Congresso

Impactos no setor de energia após aprovação da reforma tributária no Senado

Verdadeira reforma ainda dependerá das leis complementares, escreve Tiago Severini

Entenda impactos e riscos da Reforma Tributária para os regimes especiais no setor de energia, petróleo e gás. Na imagem: Painel no Senado exibe votação da PEC 45/2019, da reforma tributária, em 8/11/23 (Foto: Roque de Sá/Agência Senado)
Painel no Senado exibe votação da PEC 45/2019, da reforma tributária (Foto: Roque de Sá/Agência Senado)

O projeto de Emenda Constitucional (PEC 45/2019) relativo à reforma tributária, aprovado no Senado Federal e devolvido à Câmara dos Deputados, em razão das modificações inseridas, teve o mérito de preservar o direcionamento macro para a simplificação do sistema, o que deve ser louvado.

No entanto, como já sinalizado em artigo anterior para a agência epbr, o efetivo sucesso da reforma tributária, cujo avanço até aqui é de fato bastante notável, não está assegurado.
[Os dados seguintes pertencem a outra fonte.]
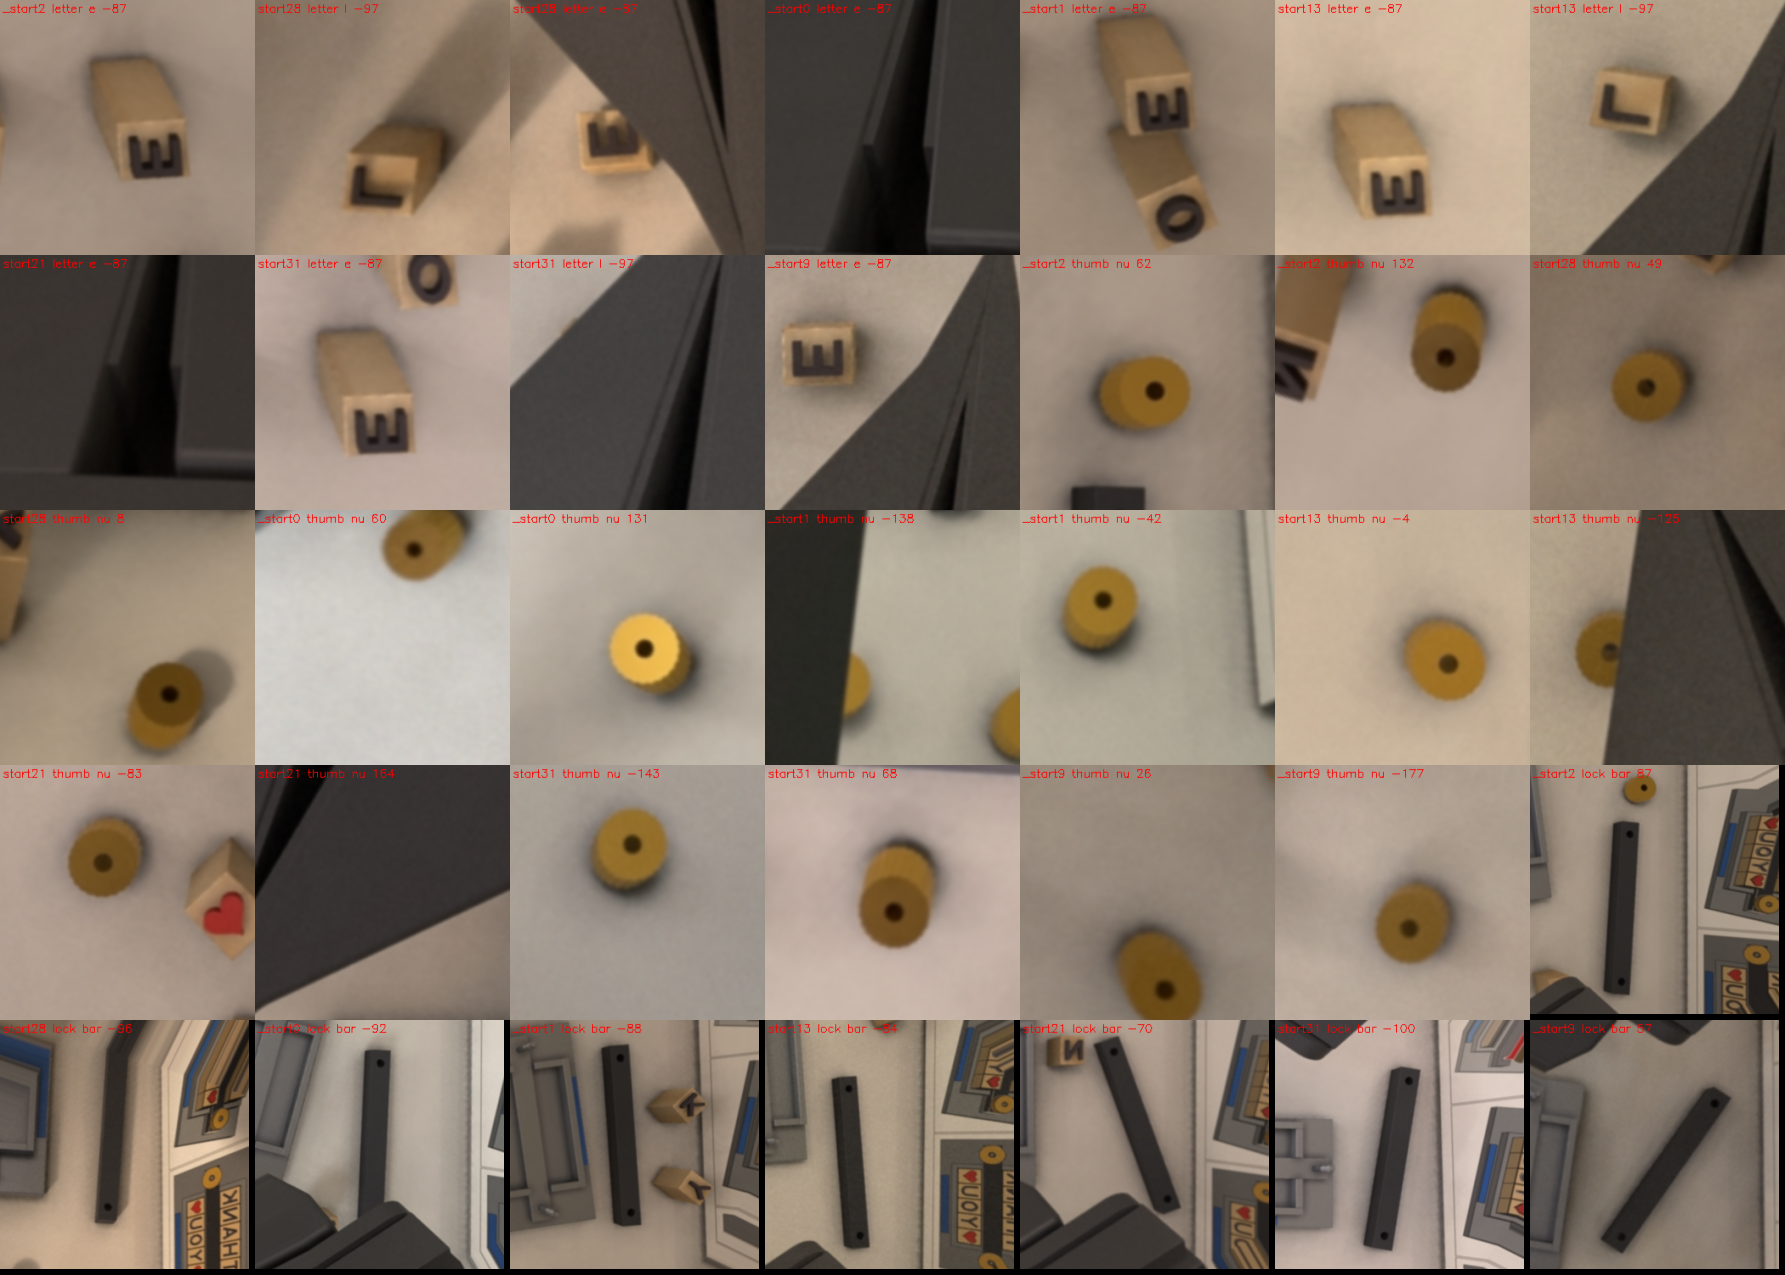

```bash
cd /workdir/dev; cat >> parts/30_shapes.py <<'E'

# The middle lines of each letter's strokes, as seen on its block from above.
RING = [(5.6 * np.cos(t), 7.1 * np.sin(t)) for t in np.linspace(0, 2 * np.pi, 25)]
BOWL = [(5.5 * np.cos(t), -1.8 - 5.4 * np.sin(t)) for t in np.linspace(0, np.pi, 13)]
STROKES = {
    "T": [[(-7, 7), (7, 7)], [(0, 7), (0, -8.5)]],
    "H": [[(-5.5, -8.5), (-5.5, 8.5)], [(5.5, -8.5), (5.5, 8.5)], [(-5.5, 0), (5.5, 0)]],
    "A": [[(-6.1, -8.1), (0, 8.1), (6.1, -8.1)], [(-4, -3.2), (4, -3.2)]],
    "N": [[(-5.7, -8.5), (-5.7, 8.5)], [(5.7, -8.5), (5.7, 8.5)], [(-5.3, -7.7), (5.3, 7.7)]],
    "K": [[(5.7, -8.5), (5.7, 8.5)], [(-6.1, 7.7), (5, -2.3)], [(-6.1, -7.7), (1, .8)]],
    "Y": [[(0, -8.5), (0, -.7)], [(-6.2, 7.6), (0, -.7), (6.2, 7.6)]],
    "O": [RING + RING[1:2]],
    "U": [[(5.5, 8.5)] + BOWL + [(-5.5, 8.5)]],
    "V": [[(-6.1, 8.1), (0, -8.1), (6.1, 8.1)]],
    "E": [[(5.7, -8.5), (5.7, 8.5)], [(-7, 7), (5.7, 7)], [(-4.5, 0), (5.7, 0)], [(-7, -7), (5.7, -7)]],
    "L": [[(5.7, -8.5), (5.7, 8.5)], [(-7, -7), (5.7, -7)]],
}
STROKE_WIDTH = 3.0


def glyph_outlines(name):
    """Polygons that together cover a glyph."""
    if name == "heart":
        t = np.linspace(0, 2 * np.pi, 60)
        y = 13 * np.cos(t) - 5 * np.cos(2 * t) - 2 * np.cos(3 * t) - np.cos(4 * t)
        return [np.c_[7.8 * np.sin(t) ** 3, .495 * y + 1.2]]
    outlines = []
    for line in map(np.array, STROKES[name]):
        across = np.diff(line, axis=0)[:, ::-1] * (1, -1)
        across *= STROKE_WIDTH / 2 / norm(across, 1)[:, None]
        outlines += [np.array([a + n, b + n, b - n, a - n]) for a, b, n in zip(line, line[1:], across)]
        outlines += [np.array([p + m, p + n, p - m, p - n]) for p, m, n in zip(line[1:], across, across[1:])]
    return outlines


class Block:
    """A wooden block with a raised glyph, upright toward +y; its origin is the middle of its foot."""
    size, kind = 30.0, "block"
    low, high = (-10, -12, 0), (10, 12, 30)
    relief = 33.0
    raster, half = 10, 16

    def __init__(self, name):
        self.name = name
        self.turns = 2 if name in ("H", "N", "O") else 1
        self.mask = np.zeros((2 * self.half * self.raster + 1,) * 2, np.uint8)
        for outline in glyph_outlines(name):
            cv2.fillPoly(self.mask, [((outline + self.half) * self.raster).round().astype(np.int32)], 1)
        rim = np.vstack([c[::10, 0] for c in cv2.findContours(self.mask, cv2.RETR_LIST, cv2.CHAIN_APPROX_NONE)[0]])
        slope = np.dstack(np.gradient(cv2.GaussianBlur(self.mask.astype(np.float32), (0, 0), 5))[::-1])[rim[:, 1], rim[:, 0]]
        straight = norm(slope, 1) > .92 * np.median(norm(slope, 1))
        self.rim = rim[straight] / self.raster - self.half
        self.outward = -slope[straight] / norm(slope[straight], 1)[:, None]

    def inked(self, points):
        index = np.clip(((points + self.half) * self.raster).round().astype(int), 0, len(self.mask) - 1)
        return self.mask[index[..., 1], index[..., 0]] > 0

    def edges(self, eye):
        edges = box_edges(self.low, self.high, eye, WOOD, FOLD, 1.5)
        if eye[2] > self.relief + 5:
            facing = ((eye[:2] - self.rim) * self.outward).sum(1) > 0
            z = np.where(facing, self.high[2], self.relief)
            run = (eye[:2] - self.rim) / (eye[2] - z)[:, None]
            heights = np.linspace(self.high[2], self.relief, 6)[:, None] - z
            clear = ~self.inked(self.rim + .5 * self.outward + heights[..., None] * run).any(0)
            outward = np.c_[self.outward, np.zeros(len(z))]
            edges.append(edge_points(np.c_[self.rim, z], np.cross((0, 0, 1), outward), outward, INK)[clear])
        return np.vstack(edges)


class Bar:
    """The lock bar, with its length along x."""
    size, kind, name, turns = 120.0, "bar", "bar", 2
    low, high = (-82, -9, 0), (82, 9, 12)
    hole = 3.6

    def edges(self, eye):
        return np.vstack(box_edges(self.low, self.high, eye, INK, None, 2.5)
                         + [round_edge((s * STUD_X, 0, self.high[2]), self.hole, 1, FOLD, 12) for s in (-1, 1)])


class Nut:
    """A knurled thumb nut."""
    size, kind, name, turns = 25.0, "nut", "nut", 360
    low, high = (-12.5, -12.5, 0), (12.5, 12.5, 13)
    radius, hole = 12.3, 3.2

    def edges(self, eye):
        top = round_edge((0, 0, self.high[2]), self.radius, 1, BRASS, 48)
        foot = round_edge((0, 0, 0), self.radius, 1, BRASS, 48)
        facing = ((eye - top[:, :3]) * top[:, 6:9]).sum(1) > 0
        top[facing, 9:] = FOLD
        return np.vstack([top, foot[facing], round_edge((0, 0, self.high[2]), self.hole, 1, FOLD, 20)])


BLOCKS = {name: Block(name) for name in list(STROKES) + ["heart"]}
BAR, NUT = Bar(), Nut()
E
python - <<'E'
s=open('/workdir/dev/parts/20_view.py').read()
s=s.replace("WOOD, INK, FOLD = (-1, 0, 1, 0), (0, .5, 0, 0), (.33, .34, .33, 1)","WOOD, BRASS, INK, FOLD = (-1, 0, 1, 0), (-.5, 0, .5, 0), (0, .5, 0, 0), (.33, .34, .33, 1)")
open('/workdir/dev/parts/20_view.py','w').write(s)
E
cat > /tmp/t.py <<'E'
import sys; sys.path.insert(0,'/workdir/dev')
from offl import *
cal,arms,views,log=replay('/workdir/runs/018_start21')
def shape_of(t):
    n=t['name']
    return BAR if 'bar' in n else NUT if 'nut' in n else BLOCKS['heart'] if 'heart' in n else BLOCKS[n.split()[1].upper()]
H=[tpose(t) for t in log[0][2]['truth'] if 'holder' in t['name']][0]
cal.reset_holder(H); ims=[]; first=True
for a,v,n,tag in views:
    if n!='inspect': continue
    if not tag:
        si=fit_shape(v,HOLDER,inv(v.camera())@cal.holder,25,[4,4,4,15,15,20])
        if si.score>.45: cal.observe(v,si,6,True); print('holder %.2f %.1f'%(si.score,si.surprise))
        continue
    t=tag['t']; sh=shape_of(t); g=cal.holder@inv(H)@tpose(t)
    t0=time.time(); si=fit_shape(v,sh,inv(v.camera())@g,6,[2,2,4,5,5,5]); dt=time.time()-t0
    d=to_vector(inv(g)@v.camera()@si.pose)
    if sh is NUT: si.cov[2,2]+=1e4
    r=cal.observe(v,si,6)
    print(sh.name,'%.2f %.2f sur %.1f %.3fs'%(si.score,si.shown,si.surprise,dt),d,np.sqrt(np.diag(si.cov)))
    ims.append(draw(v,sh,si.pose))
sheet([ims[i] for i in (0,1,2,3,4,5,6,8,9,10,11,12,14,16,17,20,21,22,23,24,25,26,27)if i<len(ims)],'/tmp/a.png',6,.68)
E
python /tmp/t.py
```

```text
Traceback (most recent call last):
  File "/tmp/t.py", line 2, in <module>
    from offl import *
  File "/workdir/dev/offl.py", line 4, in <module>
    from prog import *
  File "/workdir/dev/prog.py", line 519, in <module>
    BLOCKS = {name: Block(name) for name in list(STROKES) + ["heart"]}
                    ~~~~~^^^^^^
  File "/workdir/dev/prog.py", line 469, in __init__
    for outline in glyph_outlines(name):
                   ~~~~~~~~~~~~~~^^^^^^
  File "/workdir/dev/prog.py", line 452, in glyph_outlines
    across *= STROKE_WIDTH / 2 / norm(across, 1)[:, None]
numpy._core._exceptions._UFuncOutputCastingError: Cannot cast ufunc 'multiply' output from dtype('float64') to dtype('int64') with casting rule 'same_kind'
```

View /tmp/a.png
Pelo contrário, o texto final da PEC 45, uma vez promulgada, e sobretudo o teor das Leis Complementares (LC) que precisarão ser editadas para a complementação da regulação, deverão minimizar as incongruências já presentes no texto recém-aprovado pelo Senado, sob pena de tornarem o novo regime, se não mais, tão complexo quanto o atual, e ainda com o inevitável e considerável ônus da transição.

Para os fins dos presentes comentários, destaca-se no texto aprovado a preservação da delegação à LC da competência para definir o regramento para os regimes especiais a serem aplicados no âmbito dos novos tributos sobre valor agregado (IVA) instituídos, sem a previsão expressa de regra de transição destinada a assegurar a preservação, até o prazo final, dos benefícios com prazo certo e condição onerosa, como é o caso do Repetro.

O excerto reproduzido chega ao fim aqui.